Lactose hydrolyzing enzyme of Pseudoalteromonas sp. KNOUC808 hydrolyzed β-D-galactopyranoside derivatives, such as lactose, ONPG and PNPG, and it showed optimum activity at 20°C, 5°C lower than that of the mesophilic β-galactosidase of Pseudolateromonas sp. 22b (24).

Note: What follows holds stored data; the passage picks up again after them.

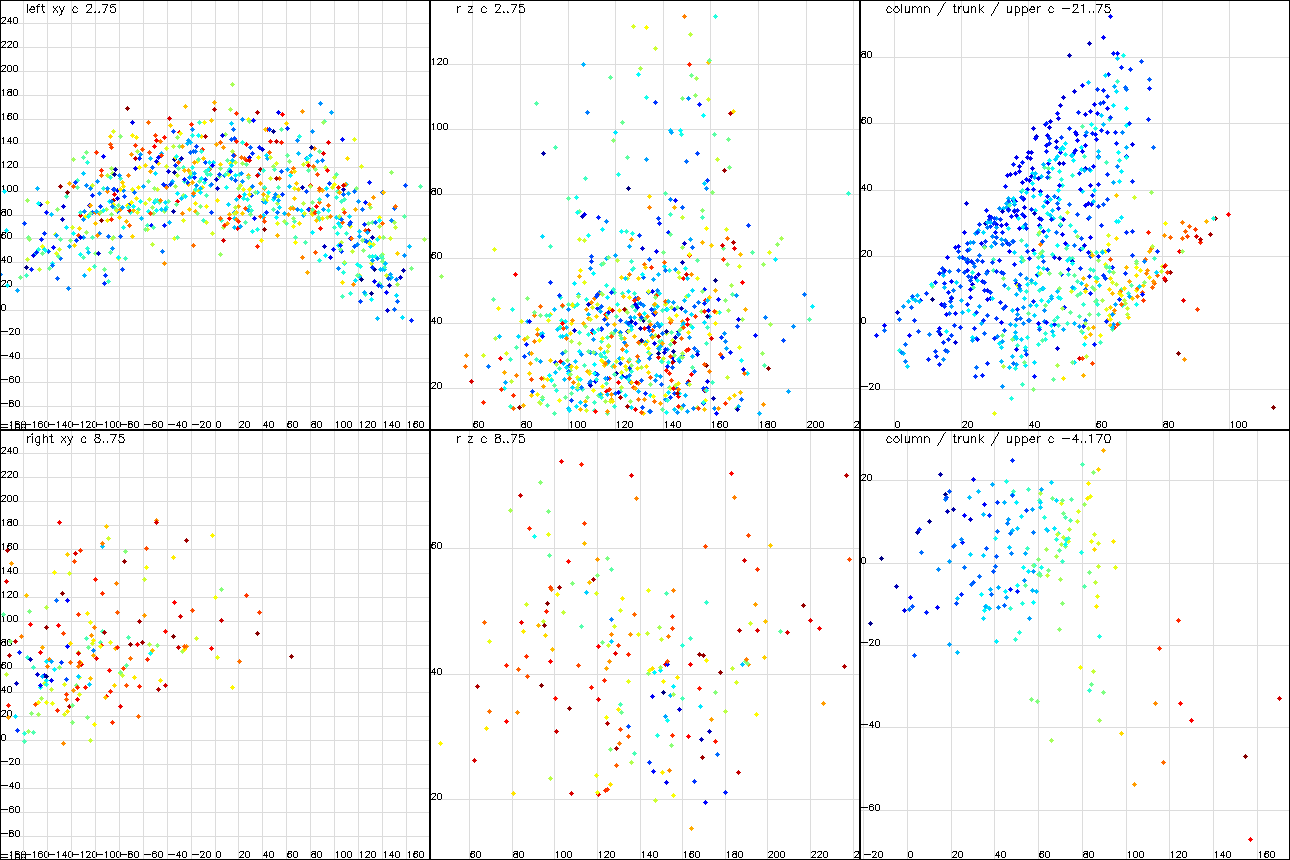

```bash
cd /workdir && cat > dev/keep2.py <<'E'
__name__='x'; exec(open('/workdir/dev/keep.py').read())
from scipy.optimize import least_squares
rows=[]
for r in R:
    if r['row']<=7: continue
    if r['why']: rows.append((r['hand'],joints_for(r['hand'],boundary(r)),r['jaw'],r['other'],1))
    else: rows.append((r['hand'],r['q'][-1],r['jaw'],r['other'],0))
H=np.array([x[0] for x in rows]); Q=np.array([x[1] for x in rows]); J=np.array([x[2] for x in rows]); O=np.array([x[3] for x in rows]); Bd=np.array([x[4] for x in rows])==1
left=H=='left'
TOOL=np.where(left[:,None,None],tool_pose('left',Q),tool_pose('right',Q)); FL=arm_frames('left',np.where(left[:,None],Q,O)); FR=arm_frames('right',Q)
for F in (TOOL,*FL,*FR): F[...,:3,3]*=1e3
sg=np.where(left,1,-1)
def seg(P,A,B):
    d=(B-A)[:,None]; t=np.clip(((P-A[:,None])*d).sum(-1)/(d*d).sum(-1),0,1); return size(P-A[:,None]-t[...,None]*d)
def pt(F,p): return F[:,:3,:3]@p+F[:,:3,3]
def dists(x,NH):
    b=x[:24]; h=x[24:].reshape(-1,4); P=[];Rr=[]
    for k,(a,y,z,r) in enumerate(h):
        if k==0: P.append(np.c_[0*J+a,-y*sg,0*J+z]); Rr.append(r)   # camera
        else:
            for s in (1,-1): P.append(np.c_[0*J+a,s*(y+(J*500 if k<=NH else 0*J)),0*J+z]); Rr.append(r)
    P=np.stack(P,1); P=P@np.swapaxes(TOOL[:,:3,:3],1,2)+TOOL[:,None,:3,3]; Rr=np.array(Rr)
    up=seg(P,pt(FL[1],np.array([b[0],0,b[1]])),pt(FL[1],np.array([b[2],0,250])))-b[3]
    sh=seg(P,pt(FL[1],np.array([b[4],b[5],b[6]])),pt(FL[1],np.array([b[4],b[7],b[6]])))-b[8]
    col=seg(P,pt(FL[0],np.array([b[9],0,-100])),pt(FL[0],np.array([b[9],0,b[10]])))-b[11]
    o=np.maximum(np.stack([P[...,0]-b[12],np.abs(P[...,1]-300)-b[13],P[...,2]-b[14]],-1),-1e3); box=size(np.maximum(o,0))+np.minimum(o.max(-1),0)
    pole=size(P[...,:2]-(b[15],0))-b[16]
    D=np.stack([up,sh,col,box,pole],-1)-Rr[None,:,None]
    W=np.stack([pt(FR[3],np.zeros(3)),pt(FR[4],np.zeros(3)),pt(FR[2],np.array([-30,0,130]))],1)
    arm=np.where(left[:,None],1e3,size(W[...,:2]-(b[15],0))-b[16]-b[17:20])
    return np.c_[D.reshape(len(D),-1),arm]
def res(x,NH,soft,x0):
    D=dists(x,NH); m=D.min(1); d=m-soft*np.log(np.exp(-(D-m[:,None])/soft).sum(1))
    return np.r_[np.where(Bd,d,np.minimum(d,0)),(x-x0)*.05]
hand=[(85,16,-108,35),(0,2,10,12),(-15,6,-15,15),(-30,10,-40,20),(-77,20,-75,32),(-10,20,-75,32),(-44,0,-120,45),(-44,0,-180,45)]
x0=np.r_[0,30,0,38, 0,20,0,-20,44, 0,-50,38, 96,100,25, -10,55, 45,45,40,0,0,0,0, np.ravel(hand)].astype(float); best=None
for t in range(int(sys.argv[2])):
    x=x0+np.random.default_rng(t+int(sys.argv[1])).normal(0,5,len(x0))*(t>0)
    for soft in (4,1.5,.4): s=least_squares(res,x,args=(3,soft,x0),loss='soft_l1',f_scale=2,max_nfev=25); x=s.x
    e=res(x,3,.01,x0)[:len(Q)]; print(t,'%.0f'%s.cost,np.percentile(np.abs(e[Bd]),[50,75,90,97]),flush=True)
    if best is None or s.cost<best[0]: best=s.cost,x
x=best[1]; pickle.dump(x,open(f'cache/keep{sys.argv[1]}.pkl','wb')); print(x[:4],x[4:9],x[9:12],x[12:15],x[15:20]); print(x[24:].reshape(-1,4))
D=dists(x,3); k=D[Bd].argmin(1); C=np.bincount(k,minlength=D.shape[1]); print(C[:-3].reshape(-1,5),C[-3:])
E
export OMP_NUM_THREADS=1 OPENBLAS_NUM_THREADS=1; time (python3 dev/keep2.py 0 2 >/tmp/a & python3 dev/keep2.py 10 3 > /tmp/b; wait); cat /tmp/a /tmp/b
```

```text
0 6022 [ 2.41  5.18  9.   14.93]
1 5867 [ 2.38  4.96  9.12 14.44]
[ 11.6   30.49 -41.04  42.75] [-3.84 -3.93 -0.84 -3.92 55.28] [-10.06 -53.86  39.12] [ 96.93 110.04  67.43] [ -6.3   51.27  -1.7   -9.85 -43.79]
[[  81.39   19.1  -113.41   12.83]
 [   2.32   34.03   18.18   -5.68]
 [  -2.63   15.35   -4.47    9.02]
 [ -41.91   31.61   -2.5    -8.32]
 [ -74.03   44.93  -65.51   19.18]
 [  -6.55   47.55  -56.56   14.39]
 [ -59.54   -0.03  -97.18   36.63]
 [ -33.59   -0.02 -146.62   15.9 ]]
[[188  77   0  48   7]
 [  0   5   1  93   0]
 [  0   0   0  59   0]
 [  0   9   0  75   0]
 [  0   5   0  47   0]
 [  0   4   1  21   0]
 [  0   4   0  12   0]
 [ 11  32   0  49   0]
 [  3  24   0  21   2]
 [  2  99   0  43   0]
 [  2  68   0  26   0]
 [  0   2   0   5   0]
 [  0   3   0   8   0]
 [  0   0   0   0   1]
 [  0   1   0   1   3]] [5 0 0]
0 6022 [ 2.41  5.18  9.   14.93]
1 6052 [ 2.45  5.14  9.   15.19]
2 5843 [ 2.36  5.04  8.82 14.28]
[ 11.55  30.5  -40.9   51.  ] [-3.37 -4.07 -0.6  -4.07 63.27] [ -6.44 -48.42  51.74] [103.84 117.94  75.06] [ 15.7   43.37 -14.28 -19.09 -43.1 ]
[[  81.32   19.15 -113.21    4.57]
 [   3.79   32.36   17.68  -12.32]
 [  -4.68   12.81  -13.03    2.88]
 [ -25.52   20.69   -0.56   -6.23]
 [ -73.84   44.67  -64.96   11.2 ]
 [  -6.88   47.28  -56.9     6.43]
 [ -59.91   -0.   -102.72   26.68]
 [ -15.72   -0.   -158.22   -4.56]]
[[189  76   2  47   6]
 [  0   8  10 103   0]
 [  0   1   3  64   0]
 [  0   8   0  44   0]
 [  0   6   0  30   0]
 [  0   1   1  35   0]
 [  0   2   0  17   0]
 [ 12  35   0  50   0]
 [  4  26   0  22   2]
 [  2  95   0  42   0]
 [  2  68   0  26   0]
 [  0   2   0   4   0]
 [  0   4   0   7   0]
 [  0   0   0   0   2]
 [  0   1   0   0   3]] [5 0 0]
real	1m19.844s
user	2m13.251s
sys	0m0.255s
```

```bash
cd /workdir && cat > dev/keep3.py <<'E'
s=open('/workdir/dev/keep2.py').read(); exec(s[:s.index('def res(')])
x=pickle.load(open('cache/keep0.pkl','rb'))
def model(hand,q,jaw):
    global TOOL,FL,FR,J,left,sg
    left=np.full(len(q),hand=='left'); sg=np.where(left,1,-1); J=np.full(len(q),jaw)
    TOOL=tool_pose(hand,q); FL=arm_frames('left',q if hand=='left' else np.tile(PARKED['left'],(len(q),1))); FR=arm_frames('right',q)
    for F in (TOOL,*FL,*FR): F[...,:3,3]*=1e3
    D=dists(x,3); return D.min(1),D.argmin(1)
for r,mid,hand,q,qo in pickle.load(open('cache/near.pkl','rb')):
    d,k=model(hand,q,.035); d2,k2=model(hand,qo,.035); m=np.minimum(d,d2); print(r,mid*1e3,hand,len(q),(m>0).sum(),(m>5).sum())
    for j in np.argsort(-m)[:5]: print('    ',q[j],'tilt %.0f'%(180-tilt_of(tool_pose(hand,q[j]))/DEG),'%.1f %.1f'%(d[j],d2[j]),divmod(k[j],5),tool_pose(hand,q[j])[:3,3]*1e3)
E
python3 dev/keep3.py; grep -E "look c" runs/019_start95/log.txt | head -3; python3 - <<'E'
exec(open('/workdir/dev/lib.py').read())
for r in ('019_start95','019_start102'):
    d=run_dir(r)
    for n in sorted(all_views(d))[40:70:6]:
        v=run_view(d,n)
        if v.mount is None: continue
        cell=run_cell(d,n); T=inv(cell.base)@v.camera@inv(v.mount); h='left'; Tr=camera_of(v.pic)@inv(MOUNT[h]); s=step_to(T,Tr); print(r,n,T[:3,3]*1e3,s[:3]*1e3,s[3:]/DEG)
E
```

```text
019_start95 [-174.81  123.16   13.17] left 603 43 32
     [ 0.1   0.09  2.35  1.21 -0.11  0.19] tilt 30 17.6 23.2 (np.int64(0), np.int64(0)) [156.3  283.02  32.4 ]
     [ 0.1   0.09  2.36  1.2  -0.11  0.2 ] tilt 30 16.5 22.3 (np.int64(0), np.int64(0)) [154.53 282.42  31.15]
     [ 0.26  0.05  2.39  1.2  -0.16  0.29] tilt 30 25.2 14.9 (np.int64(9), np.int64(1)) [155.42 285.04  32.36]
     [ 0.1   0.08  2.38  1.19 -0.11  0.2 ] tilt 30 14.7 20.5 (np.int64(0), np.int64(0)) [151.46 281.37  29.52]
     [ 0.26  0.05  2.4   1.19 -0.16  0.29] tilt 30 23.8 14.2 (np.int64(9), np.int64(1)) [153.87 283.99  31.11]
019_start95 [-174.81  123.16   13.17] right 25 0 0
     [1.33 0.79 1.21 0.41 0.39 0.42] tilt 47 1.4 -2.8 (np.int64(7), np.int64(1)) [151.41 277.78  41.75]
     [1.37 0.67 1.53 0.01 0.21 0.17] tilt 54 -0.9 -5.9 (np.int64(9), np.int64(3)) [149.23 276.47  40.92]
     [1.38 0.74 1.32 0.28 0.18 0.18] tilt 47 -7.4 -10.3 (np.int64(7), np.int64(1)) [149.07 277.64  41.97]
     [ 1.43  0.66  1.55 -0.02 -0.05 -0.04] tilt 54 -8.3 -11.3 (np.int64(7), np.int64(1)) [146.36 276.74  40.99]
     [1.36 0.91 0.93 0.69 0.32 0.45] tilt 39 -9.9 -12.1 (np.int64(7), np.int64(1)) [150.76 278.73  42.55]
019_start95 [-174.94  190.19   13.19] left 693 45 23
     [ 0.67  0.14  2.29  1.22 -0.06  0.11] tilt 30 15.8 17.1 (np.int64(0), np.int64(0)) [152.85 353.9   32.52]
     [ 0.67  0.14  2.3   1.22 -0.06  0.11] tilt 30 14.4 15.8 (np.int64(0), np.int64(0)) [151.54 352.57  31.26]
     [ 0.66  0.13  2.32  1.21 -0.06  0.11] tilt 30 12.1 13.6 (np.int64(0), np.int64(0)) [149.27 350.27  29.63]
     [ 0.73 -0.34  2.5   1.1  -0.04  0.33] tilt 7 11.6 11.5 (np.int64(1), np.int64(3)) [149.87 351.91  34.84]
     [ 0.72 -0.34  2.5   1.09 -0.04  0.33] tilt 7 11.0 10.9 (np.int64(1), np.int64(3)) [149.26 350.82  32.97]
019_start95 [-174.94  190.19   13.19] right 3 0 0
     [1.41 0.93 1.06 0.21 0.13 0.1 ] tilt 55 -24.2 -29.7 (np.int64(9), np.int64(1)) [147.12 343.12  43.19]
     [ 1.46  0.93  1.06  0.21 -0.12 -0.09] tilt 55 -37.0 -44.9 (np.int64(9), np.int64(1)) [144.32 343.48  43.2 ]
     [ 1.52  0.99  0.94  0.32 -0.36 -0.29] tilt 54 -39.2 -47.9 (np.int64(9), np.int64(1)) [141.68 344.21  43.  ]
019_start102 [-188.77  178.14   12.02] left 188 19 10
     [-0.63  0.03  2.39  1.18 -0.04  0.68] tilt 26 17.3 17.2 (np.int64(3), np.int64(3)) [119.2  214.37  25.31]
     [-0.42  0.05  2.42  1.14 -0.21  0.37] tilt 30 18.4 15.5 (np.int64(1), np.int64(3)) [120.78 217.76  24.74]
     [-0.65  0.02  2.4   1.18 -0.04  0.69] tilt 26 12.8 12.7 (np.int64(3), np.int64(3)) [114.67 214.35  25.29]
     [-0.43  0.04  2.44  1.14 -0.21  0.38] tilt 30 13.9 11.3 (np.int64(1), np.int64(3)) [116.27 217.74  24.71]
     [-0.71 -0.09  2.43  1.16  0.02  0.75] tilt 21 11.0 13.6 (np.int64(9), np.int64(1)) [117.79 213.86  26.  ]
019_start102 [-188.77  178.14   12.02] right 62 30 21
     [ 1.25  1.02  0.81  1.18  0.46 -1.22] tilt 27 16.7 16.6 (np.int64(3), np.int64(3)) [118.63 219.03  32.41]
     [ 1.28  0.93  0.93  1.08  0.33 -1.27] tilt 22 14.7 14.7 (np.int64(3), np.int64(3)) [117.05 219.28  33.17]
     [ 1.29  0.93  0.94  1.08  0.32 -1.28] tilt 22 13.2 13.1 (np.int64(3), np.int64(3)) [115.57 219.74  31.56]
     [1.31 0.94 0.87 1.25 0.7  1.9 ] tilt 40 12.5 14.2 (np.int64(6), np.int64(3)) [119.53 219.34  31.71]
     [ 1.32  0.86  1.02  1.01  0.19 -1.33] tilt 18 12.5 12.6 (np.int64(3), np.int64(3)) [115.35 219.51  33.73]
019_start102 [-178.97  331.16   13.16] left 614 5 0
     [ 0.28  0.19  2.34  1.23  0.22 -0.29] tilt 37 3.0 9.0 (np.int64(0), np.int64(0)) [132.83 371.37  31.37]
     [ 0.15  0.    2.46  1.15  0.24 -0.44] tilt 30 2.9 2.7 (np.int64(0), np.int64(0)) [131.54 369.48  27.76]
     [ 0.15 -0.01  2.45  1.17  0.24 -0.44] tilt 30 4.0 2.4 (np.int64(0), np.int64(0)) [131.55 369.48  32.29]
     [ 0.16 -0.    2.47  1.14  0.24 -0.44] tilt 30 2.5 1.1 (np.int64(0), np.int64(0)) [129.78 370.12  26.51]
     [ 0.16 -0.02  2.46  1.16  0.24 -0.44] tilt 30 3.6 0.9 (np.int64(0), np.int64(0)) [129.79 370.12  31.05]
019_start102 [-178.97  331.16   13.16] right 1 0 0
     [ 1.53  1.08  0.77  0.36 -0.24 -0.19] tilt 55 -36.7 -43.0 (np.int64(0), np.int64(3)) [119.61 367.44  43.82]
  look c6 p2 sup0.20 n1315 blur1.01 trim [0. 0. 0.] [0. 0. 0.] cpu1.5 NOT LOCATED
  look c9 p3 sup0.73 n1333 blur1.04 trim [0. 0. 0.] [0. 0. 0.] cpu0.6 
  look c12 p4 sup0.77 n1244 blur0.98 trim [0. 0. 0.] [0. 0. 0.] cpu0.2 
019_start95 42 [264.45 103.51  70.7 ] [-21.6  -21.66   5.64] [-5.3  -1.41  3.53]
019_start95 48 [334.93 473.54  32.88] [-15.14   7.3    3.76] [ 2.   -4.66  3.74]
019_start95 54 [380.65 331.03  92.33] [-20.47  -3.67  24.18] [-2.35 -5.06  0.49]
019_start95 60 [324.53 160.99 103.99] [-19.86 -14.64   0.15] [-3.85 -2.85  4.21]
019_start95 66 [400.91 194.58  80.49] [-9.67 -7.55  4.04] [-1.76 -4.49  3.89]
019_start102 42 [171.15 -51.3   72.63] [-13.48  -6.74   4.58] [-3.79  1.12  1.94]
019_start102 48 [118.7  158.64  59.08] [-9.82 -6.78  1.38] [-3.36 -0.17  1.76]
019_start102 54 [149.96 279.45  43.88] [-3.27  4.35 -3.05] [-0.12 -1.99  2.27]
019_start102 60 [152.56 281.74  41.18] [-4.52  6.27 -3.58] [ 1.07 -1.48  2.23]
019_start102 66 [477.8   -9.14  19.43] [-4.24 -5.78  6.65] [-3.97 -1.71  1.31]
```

The highest yield of β-galactosidase by Pseudolateromonas sp 22b (good growth at 4°C, Topt of 15°C, Tmax of 30°C), was observed at 6°C, much lower than its optimum growth temperature (24), similar to an Antarctic halotolerant psychrophilic bacterium P. haloplankis TAE 79 that produced β-galactosidase maximally at 4°C and grew well between 0°C and 25°C (8). Lactose hydrolyzing enzyme of Pseudoalteromonas KNOUC808 showed optimum activity at pH 7.8, which is different from those of P. haloplakis β-galactosidase (pH 8.5) (8) and Pseudoalteromonas sp. β-galactosidase (pH 9.0) (5).

Thermal stability of Antarctic enzymes is generally weak, since it undergoes fast denaturation above 40°C (24). Lactose hydrolyzing enzyme of Pseudoalteromonas sp. KNOUC808 lost about 50% of its activity in 7 days at 37°C, however at 4°C, its stability was excellent by keeping full activity without any stabilizers for 7 days. A decline in the activity of P. haloplankis TAE 79b β-galactosidase amounted to 60% in 2 weeks at 4°C (5).

In nondenaturing polyacrylamide gels electrophoresis of cell free extracts from KNOUC808, three blue bands showing X-gal hydrolysis were detected, meaning that Pseudoalteromonas sp. KNOUC808 produces three forms of lactose hydrolyzing enzyme. A strain of Pseudoalteromonas produced a β-galactosidase as homotetramer, and Mw of its monomer was 115kDa (2).

From these facts, we conclude that Pseudoalteromonas sp. KNOUC808 produces cold-active lactose hydrolyzing enzyme that can have advantageous applications in the foods industry, e.g., the treatment of chilled dairy products while avoiding flavor tainting and the risk of microbial contamination.